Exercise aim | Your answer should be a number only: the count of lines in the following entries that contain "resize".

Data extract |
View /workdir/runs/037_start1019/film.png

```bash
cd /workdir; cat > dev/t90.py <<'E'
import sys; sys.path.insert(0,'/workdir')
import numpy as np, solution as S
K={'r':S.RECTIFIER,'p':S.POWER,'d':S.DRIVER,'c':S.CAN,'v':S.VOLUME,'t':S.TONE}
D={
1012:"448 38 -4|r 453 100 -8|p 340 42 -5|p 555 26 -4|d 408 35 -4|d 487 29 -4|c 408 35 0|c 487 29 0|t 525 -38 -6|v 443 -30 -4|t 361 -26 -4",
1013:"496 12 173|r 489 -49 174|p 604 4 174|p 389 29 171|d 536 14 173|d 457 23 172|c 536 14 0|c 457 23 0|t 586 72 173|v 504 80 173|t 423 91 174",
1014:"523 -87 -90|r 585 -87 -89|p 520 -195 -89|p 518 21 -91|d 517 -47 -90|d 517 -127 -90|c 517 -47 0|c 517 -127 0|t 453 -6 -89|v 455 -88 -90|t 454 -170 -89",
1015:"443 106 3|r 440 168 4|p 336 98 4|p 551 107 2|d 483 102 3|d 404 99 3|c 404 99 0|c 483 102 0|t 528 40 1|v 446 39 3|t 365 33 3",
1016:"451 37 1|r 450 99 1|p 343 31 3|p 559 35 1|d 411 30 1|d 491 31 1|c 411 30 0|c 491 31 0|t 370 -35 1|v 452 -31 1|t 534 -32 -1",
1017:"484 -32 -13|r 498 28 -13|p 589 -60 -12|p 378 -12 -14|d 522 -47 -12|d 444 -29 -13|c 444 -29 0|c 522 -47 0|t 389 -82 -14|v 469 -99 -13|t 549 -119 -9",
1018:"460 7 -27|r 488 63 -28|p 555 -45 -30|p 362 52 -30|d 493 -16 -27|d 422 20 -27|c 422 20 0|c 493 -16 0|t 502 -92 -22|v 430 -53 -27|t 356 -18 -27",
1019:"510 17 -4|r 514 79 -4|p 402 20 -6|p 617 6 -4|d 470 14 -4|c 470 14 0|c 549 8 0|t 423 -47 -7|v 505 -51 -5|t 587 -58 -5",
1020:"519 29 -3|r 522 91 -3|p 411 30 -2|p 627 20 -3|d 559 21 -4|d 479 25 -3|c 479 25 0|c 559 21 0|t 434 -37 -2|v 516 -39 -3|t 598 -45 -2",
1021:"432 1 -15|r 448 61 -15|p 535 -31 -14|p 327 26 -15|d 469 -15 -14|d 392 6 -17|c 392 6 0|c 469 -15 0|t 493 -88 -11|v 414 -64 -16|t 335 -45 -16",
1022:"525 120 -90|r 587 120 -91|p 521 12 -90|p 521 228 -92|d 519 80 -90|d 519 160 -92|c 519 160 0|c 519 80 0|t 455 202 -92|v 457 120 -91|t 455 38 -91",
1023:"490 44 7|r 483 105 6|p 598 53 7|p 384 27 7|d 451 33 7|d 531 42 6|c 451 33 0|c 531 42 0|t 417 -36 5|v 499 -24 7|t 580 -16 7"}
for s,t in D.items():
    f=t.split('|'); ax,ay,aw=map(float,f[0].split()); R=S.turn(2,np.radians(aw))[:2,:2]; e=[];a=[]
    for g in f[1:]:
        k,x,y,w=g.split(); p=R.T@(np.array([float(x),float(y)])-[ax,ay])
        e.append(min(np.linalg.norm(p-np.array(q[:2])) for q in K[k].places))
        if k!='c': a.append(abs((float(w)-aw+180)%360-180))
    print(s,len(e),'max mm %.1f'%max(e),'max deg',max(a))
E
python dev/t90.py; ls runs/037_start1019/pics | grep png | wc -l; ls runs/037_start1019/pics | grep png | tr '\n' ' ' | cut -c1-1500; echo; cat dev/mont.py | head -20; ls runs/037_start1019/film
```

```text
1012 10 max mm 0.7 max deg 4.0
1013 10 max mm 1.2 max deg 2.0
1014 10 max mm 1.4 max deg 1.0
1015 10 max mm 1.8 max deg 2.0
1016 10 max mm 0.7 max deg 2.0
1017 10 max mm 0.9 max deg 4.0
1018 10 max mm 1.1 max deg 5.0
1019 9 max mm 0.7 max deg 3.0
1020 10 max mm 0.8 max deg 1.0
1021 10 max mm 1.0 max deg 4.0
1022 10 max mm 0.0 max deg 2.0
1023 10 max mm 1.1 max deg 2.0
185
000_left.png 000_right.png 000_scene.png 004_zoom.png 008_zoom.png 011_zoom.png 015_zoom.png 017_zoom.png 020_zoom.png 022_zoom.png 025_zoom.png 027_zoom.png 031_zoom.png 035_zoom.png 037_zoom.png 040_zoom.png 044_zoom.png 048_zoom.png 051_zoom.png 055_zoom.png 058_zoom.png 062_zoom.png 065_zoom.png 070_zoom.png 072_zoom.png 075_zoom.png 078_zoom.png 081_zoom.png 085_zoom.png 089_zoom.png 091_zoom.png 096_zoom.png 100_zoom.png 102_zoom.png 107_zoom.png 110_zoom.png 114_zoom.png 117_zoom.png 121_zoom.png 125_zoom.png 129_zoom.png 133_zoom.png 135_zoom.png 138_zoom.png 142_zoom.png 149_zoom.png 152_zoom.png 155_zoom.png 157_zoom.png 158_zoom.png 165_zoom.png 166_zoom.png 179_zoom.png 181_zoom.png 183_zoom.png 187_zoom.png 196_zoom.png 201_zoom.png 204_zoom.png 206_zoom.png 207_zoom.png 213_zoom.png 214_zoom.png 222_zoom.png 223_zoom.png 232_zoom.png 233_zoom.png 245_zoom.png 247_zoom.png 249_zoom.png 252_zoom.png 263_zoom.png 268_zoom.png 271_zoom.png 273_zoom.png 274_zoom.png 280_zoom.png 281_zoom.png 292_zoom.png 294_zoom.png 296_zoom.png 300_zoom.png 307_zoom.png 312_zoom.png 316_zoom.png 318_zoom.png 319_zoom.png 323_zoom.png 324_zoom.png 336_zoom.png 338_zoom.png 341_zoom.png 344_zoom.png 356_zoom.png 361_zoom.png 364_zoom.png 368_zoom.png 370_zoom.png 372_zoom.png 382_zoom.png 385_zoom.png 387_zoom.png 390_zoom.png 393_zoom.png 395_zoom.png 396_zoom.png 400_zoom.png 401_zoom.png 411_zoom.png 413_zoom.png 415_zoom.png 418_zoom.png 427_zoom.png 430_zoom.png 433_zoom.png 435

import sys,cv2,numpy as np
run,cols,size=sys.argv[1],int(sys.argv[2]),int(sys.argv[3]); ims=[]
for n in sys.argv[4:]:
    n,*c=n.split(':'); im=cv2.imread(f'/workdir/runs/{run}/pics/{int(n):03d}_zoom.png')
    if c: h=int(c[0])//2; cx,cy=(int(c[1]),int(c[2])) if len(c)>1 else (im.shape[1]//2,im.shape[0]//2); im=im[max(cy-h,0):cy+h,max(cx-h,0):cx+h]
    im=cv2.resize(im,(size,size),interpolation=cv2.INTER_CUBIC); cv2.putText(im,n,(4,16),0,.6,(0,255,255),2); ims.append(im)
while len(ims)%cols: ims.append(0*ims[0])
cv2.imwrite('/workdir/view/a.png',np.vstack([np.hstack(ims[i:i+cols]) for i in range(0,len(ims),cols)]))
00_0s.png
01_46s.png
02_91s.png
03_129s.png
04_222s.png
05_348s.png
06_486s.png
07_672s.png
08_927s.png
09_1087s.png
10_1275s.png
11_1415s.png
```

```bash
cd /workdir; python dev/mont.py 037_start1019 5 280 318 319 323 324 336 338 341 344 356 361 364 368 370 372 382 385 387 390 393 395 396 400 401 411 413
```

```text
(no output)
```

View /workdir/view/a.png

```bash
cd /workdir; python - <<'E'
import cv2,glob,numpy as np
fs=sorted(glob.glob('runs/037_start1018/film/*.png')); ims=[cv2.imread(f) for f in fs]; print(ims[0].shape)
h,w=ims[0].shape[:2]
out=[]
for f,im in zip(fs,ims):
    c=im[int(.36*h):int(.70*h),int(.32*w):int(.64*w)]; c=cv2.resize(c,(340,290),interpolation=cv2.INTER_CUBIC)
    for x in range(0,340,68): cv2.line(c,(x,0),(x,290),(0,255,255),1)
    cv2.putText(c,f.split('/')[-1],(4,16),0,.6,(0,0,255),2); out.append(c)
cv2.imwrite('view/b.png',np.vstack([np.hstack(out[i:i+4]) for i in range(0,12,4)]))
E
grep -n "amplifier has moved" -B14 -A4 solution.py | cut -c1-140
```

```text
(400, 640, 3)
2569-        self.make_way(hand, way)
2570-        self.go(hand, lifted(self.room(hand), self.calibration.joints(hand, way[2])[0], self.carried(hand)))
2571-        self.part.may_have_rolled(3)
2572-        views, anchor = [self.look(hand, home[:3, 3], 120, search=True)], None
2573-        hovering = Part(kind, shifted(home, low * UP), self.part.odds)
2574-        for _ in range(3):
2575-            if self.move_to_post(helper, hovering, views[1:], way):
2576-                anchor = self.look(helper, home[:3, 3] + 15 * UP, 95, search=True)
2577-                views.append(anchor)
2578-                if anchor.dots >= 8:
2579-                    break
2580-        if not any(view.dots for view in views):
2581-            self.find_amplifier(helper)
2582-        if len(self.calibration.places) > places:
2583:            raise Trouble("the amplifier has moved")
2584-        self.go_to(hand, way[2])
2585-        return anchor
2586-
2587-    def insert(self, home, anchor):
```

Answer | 2